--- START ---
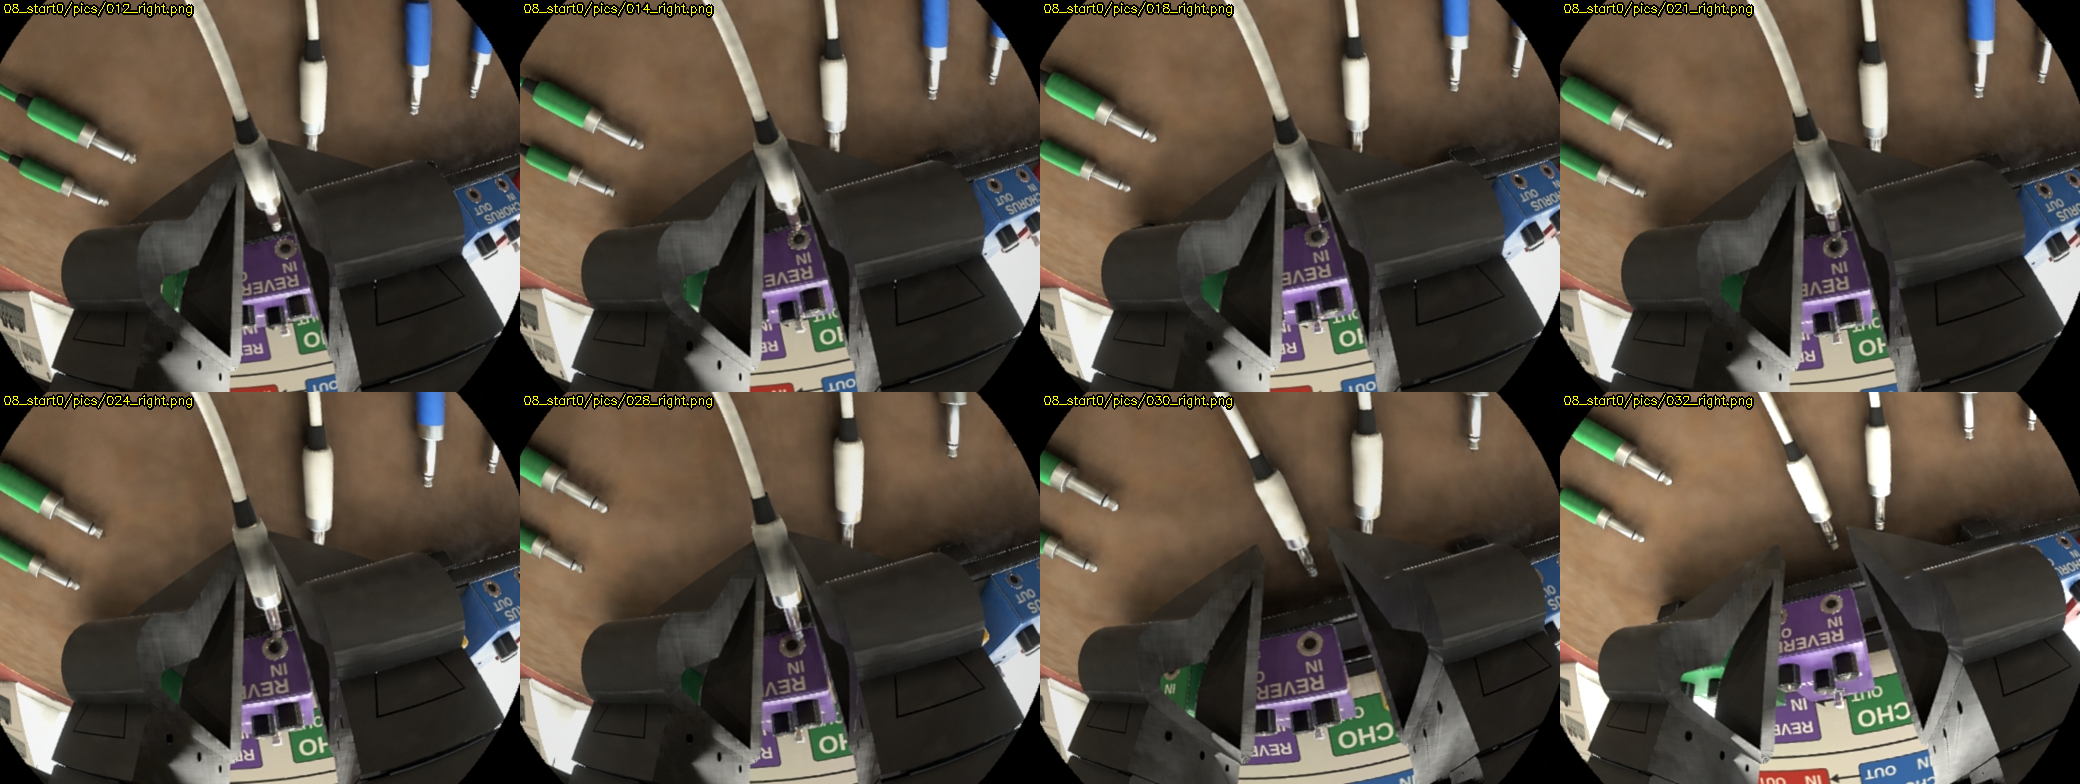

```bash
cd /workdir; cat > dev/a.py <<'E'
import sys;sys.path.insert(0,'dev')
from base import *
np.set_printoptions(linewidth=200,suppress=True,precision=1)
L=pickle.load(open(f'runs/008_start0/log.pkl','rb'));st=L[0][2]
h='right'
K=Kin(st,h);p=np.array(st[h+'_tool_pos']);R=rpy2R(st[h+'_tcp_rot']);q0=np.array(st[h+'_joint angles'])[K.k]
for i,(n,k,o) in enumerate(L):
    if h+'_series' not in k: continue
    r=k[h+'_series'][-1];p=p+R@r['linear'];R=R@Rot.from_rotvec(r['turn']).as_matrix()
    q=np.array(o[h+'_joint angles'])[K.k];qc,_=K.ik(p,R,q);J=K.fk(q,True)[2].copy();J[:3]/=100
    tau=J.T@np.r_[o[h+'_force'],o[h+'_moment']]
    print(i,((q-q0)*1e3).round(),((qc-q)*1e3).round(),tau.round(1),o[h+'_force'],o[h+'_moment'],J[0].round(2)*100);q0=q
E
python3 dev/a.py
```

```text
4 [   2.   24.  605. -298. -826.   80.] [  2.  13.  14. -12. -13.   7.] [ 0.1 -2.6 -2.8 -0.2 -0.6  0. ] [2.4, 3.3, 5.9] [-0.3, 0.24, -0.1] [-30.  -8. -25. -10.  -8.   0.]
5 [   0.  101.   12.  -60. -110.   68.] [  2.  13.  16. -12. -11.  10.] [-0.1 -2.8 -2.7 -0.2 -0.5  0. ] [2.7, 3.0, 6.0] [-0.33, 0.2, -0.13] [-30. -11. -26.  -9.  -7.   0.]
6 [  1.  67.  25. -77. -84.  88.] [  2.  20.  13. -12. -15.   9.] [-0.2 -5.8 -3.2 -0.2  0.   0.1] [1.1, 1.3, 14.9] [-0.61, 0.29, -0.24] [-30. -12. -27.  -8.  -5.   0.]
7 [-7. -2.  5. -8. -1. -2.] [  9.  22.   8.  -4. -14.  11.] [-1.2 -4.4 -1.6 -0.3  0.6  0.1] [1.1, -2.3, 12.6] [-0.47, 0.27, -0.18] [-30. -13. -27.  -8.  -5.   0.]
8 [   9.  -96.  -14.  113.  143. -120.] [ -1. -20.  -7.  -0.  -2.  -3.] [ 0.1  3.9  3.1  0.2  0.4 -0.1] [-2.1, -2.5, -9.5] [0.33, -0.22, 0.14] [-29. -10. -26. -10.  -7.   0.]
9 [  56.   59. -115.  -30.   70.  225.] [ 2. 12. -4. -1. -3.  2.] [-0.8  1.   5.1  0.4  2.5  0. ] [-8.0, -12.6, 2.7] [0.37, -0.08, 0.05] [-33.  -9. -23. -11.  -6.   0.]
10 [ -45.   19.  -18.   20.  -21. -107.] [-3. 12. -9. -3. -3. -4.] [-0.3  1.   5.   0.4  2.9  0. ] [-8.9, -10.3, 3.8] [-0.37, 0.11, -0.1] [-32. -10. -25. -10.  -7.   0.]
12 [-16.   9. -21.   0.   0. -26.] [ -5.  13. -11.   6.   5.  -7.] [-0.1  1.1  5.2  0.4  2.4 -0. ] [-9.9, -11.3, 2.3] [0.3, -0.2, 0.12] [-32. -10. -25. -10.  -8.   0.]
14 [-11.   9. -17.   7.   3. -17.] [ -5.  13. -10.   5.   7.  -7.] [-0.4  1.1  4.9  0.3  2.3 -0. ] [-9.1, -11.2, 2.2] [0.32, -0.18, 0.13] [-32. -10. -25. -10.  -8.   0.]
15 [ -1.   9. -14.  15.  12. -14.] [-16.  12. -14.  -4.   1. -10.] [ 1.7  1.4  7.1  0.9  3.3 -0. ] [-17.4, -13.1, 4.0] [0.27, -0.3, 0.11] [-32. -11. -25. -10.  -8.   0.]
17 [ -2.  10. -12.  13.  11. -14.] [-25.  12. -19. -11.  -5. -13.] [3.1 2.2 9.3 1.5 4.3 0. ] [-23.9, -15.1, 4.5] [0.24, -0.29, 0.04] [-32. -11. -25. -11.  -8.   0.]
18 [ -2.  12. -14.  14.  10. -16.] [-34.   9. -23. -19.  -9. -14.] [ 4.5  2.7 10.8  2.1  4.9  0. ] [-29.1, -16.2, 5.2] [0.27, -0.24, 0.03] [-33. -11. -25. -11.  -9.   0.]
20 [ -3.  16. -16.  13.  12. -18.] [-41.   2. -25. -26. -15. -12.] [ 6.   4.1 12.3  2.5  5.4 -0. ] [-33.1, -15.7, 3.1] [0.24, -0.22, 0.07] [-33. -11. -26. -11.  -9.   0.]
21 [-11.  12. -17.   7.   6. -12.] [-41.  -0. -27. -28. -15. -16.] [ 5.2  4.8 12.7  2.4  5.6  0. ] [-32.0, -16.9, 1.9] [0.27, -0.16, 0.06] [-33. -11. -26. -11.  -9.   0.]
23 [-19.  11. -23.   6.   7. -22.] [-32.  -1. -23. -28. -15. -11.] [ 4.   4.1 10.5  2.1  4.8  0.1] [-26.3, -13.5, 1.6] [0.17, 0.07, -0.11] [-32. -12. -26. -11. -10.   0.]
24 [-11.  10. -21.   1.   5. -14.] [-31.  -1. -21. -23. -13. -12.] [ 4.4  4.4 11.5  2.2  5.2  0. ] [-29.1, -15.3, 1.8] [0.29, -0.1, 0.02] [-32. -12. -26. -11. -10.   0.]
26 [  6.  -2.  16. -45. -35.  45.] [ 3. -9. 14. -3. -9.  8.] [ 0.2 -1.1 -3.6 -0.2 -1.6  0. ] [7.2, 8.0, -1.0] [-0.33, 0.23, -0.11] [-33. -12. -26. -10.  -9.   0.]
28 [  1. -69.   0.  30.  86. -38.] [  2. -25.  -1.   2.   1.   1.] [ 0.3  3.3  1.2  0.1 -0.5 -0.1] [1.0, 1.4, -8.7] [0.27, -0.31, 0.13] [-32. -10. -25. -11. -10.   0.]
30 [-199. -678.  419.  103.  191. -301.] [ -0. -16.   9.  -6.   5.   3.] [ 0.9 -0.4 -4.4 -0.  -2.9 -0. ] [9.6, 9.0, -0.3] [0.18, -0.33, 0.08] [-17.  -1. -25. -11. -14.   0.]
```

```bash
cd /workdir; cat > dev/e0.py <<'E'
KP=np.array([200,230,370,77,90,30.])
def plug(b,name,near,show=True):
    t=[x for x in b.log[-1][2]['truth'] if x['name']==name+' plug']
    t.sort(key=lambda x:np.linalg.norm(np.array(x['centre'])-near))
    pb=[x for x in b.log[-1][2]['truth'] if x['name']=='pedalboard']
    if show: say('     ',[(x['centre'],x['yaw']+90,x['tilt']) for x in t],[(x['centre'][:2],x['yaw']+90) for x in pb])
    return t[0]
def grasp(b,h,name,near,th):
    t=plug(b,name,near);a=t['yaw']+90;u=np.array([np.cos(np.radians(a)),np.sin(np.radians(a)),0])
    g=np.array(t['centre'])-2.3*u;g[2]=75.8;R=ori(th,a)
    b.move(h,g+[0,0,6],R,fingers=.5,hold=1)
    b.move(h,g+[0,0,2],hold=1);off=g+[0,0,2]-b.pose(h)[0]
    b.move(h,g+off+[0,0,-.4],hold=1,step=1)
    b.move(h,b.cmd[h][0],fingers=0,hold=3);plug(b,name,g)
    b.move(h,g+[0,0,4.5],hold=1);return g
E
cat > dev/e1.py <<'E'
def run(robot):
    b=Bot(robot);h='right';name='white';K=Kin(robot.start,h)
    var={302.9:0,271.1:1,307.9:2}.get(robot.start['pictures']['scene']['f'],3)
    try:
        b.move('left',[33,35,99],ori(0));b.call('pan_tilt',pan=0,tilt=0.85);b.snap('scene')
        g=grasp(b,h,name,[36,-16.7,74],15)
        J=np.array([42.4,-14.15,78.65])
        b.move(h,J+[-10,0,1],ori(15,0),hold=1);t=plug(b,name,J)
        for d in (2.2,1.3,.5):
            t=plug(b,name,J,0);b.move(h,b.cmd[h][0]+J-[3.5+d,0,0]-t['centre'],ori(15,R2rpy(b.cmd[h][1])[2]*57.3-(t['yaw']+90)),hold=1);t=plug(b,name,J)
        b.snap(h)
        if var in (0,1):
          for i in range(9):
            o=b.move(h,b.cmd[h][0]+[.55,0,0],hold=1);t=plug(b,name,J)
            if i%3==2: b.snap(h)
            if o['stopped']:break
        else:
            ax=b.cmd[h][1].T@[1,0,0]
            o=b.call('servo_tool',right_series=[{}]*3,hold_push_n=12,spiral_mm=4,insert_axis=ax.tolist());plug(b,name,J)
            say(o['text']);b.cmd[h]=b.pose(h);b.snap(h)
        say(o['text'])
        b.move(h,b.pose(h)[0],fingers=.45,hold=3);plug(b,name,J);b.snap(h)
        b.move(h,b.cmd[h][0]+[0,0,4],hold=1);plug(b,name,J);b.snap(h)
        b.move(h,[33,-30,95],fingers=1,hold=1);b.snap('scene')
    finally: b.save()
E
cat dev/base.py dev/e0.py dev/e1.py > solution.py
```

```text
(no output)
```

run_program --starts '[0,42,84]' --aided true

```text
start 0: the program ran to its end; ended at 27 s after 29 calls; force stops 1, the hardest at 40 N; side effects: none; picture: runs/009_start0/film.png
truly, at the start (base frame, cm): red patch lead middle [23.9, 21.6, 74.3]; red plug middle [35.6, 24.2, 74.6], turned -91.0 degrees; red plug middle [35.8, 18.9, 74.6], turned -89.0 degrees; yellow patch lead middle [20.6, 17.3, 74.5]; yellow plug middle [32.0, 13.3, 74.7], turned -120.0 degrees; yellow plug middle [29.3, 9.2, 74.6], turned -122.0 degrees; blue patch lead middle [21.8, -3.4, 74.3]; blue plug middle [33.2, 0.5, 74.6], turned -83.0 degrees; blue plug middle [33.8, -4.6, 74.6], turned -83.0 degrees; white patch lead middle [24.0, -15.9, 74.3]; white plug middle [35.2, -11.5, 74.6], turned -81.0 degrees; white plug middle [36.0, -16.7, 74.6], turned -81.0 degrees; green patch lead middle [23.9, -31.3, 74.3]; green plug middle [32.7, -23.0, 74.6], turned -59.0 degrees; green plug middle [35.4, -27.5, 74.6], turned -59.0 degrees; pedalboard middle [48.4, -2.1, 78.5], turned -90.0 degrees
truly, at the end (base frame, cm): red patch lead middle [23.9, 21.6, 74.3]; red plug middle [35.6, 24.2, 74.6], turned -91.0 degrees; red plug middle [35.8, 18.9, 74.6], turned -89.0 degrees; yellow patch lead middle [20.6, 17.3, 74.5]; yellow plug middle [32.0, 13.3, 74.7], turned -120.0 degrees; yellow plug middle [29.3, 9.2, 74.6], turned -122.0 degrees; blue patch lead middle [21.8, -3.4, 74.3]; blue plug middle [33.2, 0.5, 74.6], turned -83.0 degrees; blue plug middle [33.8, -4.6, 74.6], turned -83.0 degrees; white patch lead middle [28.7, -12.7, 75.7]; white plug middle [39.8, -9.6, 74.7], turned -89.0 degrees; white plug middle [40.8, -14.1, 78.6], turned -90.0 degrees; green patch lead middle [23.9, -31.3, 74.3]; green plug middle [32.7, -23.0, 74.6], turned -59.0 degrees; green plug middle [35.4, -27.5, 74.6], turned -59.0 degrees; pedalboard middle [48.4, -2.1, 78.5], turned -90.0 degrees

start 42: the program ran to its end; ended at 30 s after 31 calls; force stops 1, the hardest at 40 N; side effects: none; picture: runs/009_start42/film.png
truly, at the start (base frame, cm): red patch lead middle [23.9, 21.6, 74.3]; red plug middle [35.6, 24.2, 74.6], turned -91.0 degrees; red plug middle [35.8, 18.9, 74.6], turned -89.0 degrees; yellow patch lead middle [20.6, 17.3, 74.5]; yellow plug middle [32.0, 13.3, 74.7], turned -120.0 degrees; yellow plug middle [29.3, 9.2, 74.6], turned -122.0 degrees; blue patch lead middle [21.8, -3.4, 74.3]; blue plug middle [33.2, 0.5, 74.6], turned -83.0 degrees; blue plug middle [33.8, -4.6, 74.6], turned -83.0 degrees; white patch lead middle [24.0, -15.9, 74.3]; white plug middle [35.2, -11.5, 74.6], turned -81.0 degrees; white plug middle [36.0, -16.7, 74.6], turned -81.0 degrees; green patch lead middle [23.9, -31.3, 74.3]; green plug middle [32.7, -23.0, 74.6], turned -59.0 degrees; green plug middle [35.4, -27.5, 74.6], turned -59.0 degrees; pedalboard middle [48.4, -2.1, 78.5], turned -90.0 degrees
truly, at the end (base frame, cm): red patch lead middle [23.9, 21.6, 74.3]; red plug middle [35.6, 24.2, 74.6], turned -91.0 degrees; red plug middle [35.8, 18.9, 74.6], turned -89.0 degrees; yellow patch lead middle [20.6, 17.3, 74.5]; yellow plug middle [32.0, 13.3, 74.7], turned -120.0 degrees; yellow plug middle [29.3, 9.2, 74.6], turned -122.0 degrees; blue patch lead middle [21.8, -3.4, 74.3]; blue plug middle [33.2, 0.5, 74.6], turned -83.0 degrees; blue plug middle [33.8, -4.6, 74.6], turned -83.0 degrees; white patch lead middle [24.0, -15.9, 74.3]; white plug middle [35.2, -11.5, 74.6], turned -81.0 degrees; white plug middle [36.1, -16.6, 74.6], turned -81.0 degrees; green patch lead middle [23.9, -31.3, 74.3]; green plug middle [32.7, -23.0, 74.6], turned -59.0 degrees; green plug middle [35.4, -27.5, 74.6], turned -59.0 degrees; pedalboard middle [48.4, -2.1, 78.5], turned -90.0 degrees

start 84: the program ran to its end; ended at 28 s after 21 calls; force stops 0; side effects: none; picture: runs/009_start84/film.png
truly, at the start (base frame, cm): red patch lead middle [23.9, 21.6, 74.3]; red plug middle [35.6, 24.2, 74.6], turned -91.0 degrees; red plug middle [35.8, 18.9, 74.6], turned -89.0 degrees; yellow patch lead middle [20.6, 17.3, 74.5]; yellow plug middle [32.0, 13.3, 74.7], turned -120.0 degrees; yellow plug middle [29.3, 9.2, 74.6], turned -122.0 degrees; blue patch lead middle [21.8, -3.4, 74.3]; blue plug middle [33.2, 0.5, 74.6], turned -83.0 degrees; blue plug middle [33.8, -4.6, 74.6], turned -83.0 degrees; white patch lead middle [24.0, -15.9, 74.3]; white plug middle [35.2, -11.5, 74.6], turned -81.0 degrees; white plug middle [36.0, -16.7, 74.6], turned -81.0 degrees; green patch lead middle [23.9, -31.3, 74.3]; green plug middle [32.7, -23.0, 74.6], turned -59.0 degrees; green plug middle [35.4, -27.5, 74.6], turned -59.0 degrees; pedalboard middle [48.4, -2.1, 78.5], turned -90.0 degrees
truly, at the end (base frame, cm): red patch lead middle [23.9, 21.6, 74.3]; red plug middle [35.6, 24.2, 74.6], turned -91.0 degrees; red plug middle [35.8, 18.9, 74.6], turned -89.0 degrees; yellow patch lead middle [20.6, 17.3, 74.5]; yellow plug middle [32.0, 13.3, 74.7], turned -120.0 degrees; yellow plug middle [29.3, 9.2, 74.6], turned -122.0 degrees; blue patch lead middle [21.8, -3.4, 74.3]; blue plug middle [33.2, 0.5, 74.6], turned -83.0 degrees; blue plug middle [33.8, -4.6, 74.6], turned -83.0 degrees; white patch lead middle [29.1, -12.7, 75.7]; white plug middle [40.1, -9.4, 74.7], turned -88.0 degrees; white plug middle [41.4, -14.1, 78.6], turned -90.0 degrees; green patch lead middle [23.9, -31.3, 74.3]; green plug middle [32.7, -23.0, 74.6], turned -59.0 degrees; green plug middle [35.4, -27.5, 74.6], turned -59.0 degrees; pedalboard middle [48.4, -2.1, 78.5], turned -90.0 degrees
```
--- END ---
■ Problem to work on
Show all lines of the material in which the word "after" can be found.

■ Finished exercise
start 0: the program ran to its end; ended at 27 s after 29 calls; force stops 1, the hardest at 40 N; side effects: none; picture: runs/009_start0/film.png
start 42: the program ran to its end; ended at 30 s after 31 calls; force stops 1, the hardest at 40 N; side effects: none; picture: runs/009_start42/film.png
start 84: the program ran to its end; ended at 28 s after 21 calls; force stops 0; side effects: none; picture: runs/009_start84/film.png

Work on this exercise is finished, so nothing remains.